メランコリー親和型という言葉を聞いたことがある人は少なくないだろう。精神疾患にかかりやすい性格だと言われている。しかし可能性の観点から考えると大事なのは本書でも述べられている通り「私たちが医療の現場で感じるのは、精神科を受診する人に共通する特徴などないということです。性別や年齢、性格、職業に関係なく、どんな人でもこころの病にかかる可能性はあります。」ということだ。つまりノーマライゼーションの考え方が身体障害のみならず精神疾患患者にも言えるということだ。そういう考え方を持つと自分は大丈夫だろうかと、関心を持つことが出来る。それは同時に他者理解にもつながる。

社団法人日本精神科看護技術協会が2009 年に1000人の会員を対象に実施したアンケートでは、受診のタイミングについての質問に対し、「もっと早く相談に来てほしい」という回答が87%にものぼった。これは精神疾患がどのような症状があるのか分からないということや、先述した自分や家族など身近な人は大丈夫だという考え方から来ているのだろう。そしてもっと早く相談に来てほしいという想いは、もっと早く来てくれればここまでひどくならなかったのにという思いの裏返しと言える。そのひどくなるという最たるものがやはり前回も述べた「自殺」であろう。

警察庁が2010年5月に発表した「平成21年中における自殺の概要資料」によると2009 年の自殺者数は3万2845人で、遺書などから動機が特定できた2万4434 人のうち、3 割弱の6949 人がうつ病にかかっていたことが明らかになっている。また、統合失調症による自殺者は1394 人、アルコール依存症は336 人。
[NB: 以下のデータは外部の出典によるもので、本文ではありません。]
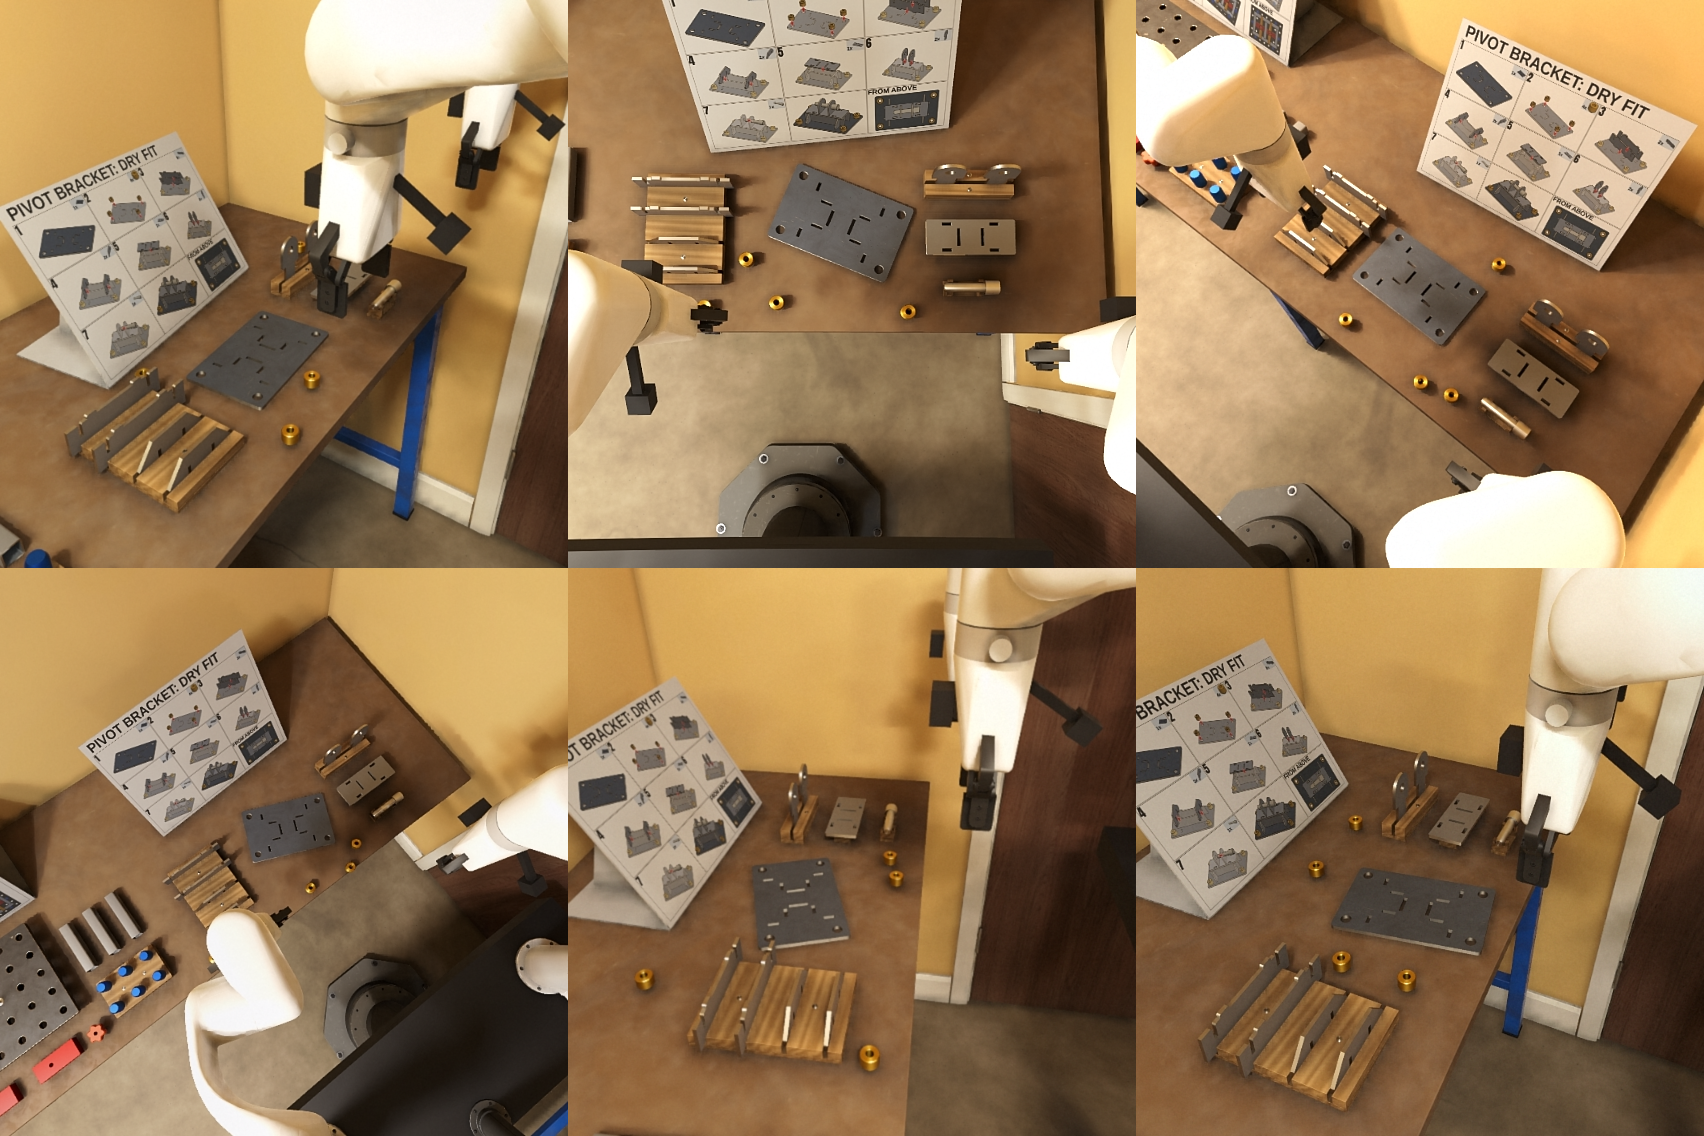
その他の動機としては経済状態や生活、家庭の問題などがあがっているが、それらの場合も、問題を抱えていたことによる精神疾患にかかっていた可能性がある。つまり、早く相談に来ていれば、正しい対処、正しい対策がなされていれば、これらの自殺は防げた可能性があるというわけだ。

また筆者曰く問題を難しくしていることの1つに「非定型うつ病」が特に若い世代の女性に増えていることがあるとのこと。その特徴は、過食や過眠など、典型的なうつ病とは異なる症状を呈する点で、また普段は何もする気力が湧かないにもかかわらず、何か楽しいことがあると一時的に気分が好転し、元気に活動できるという傾向もある。つまりそういった面から、これは病気ではない、疲れているだけと思いこんでしまうという可能性を高めているということだ。

では、家族としては何が出来るのか。筆者はポイントとして4点挙げている。「否定や説得はしない」「過保護にならない」「あせらず見守ること。」「ご家族が患者さんの心と行動に理解を示すこと」である。

そしてもしこの対応が難しいのであれば、まずは相談することだ。病院に行くことに対して抵抗があるのであれば、、家族だけでも保健所や保健センターで相談をすることが出来る。本書では、自分にも精神疾患をもつ可能性があるということ、気になったらすぐに相談をすること、相談は病院だけではなく保健所や保健センターでも可能なことを学ぶことが出来る。またパニック障害など個別の疾患についても看護師の視点から分かりやすくまとめられており、一読の価値はあるだろう。是非、機会があれば。